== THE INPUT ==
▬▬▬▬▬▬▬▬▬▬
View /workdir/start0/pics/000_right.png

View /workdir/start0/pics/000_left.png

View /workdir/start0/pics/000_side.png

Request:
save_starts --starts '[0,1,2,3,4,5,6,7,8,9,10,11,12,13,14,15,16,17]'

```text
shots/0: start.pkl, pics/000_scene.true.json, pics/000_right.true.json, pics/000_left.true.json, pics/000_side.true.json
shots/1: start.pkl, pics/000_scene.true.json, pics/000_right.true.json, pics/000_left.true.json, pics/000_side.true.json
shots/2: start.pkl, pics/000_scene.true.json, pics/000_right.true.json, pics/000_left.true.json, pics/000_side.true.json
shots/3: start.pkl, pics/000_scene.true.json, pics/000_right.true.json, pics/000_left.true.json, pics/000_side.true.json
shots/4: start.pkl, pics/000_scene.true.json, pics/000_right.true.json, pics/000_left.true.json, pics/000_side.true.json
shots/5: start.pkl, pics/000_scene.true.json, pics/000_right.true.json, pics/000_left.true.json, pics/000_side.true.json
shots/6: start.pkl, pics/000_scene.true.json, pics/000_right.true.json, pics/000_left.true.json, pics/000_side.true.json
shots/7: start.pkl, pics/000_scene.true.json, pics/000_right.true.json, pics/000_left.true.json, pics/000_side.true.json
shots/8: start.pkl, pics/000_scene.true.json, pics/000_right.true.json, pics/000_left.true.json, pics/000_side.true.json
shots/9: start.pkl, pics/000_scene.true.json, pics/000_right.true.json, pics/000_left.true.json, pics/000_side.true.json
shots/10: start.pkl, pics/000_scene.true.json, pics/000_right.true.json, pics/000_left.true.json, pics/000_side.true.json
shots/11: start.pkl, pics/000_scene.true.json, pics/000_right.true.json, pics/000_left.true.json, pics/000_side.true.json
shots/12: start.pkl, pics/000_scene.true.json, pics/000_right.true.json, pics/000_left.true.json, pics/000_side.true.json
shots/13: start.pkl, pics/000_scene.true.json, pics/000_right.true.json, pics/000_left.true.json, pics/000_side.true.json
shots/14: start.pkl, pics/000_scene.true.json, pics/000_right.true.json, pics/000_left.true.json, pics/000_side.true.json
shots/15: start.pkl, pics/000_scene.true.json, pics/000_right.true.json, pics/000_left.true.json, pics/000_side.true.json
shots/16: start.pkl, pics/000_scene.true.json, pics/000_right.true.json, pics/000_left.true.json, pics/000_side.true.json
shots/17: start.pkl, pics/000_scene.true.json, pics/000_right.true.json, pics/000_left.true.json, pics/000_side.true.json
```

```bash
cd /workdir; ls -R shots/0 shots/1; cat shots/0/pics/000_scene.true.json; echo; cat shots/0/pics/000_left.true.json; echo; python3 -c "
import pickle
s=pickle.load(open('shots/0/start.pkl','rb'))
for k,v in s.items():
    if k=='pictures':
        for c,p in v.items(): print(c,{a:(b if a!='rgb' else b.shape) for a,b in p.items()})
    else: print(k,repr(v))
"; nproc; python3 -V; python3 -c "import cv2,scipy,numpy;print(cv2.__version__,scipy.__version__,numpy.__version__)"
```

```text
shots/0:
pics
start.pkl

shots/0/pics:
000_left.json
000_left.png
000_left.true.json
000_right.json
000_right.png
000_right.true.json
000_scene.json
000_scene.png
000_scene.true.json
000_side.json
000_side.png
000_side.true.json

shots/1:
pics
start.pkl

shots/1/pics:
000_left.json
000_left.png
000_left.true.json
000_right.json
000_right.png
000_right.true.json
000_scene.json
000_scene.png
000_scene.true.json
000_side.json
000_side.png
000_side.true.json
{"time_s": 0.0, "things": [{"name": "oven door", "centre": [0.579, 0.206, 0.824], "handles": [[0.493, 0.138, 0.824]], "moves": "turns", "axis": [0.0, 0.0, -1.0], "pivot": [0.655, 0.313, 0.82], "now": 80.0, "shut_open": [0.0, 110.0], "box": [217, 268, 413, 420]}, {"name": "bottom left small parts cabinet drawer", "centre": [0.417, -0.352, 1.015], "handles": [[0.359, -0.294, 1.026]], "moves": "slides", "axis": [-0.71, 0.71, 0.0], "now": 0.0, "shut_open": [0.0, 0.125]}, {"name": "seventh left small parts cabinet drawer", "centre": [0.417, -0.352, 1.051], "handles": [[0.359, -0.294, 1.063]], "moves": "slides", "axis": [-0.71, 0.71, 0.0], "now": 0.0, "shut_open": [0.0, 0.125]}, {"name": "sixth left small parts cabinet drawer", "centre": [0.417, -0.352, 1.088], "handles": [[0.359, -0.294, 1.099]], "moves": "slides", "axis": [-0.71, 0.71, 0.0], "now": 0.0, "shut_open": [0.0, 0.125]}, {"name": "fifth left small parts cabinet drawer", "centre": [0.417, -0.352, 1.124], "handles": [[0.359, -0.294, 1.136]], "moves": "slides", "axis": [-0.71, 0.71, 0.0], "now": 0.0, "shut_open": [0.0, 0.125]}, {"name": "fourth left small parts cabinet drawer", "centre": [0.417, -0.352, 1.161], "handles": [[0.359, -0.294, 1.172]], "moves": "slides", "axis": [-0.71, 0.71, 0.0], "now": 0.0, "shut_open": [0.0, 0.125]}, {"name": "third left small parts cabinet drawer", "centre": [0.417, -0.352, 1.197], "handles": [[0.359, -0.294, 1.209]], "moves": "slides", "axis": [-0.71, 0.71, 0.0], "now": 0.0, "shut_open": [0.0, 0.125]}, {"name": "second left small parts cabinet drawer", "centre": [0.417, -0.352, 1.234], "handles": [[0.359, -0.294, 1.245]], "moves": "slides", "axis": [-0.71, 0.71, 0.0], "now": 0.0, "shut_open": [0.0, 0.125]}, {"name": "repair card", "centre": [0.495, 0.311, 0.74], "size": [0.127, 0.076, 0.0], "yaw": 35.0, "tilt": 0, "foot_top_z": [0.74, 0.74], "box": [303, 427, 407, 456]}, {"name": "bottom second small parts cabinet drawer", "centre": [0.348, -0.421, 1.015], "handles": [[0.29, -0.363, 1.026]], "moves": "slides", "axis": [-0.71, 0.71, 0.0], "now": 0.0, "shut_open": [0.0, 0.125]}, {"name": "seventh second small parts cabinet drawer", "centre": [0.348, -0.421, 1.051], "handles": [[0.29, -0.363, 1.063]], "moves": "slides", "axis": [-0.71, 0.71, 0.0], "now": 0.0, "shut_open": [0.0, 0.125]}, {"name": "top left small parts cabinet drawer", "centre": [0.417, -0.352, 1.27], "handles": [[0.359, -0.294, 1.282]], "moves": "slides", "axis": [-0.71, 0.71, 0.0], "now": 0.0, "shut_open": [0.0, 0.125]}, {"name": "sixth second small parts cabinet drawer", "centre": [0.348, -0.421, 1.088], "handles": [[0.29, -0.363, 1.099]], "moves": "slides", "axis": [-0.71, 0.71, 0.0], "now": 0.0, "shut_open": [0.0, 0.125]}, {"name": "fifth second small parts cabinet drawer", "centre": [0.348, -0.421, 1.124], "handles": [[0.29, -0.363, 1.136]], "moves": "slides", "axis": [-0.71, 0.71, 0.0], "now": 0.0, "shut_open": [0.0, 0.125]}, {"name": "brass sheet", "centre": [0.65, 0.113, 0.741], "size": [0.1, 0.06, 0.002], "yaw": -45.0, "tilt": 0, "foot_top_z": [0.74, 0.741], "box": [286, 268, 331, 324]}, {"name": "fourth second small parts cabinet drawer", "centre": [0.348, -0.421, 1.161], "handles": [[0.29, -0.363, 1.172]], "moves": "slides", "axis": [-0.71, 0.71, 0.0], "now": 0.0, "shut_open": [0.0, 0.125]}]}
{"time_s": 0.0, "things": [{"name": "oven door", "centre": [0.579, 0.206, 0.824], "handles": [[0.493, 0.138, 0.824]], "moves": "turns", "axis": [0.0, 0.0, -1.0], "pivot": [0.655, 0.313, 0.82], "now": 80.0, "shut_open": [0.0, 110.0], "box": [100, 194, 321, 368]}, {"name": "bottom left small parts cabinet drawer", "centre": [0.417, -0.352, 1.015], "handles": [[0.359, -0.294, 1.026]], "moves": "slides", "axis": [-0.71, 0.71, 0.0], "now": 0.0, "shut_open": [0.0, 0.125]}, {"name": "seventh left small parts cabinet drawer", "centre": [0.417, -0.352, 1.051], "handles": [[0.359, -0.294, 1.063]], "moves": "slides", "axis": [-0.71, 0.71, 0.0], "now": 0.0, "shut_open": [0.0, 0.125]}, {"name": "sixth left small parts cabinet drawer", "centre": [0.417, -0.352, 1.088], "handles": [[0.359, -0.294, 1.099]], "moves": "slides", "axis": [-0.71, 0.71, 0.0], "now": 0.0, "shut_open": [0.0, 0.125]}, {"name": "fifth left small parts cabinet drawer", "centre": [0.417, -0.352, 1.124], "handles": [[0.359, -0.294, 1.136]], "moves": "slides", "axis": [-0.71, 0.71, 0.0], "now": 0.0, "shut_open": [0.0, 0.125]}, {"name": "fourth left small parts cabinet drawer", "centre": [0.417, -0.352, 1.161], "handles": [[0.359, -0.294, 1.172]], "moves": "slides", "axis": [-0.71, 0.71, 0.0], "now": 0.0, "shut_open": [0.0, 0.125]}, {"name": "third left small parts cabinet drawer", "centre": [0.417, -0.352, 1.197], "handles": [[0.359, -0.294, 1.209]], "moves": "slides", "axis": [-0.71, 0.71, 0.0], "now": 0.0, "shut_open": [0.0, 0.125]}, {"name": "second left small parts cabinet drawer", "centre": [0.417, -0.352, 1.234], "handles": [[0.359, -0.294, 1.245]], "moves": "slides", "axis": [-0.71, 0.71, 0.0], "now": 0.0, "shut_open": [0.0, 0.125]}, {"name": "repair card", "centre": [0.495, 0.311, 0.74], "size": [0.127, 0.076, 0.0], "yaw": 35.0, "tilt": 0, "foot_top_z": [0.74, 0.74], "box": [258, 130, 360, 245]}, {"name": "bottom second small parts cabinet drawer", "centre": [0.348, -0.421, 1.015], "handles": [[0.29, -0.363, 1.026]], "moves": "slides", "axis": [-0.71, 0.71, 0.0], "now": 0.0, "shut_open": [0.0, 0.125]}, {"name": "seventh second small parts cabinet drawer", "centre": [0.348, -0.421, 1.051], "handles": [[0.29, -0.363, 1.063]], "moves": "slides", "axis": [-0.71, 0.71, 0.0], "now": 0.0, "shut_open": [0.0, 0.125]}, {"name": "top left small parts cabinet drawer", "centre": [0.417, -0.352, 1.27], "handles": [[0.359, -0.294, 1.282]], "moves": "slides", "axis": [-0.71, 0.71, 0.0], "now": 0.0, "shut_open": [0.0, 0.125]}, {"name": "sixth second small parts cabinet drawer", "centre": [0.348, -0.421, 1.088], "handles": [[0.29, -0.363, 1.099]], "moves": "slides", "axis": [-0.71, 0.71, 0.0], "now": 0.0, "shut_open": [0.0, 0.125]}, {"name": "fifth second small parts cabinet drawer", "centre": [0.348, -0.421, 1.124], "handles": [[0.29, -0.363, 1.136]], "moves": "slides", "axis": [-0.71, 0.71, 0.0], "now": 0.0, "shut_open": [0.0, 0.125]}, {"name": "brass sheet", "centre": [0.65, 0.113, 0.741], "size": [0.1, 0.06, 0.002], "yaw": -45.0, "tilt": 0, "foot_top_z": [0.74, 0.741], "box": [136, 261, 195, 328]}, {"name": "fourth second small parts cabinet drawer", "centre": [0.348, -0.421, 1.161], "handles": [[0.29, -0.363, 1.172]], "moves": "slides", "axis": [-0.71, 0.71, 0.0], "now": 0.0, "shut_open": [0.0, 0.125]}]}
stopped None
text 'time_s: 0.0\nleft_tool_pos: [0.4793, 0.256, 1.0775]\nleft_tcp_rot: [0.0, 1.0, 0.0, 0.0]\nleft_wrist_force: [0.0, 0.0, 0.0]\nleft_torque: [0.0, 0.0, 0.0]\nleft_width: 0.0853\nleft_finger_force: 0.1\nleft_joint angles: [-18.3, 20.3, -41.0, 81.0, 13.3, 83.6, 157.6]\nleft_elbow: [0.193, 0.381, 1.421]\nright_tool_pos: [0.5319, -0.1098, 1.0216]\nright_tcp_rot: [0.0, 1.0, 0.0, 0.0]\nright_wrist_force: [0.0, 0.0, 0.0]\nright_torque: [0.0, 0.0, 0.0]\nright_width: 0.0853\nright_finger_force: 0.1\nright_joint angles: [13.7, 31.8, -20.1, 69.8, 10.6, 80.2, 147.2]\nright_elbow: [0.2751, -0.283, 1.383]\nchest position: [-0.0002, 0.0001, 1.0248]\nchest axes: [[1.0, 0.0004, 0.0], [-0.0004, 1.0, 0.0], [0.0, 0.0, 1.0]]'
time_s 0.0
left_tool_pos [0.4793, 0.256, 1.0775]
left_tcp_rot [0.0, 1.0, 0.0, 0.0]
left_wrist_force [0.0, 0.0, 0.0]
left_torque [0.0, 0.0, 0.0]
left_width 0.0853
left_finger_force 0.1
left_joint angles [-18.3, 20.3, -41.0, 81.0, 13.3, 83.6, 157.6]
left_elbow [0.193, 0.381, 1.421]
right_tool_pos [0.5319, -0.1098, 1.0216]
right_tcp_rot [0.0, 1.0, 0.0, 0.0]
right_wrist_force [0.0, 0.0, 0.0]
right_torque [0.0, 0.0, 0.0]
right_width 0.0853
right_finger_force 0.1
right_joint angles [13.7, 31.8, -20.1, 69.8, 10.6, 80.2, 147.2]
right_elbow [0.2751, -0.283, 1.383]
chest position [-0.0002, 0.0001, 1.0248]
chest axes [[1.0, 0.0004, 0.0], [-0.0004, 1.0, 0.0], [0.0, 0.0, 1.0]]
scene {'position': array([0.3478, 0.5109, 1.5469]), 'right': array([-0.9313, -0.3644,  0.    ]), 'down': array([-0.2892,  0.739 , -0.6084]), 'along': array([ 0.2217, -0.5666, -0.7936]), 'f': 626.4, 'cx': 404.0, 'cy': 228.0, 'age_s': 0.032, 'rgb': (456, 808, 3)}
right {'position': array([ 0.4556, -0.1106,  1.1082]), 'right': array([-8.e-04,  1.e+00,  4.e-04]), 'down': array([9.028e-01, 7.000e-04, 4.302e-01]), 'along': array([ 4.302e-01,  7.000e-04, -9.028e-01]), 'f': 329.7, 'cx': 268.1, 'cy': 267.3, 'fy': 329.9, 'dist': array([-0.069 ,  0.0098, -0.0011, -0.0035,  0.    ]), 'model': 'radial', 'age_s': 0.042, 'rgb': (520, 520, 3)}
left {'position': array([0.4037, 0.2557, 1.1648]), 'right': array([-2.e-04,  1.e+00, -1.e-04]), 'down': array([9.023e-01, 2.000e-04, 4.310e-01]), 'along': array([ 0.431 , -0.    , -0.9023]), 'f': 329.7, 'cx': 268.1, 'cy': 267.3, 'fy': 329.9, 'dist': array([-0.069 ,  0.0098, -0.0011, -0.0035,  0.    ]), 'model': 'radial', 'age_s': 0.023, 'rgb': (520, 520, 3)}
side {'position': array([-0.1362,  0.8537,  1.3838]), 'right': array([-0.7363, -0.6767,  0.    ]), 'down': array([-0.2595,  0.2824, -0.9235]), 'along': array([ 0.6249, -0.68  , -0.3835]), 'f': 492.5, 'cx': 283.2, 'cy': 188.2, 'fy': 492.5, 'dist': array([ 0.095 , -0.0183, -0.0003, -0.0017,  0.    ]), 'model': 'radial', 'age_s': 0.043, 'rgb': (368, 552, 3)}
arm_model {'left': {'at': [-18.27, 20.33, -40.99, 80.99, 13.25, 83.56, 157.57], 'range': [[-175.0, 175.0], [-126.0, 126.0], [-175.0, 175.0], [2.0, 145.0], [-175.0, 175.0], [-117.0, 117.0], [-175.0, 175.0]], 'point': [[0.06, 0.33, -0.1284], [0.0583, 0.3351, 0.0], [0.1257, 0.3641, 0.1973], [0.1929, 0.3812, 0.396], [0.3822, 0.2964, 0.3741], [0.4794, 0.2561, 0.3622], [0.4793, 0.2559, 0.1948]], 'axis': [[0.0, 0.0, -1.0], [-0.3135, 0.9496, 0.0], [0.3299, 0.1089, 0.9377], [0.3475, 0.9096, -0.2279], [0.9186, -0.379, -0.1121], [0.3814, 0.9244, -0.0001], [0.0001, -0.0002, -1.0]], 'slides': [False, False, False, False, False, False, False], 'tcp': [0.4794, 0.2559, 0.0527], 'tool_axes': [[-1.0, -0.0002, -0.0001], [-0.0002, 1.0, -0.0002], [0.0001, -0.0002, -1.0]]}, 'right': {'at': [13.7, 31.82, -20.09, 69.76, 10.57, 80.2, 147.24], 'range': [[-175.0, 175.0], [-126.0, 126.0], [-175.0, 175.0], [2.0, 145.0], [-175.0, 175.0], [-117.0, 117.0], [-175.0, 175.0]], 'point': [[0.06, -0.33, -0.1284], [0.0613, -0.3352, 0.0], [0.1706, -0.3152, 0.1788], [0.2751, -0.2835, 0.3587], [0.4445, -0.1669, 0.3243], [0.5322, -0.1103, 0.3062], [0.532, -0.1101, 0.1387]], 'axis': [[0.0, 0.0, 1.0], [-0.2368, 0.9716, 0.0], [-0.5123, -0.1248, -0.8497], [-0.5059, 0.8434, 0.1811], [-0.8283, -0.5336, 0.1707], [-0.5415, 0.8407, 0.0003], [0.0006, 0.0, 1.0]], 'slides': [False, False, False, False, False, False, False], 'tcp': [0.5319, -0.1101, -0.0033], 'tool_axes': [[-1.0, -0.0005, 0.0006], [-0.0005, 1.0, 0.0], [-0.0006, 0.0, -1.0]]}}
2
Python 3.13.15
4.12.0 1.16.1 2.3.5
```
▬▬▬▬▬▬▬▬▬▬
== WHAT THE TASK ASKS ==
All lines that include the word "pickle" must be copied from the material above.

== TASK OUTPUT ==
import pickle
s=pickle.load(open('shots/0/start.pkl','rb'))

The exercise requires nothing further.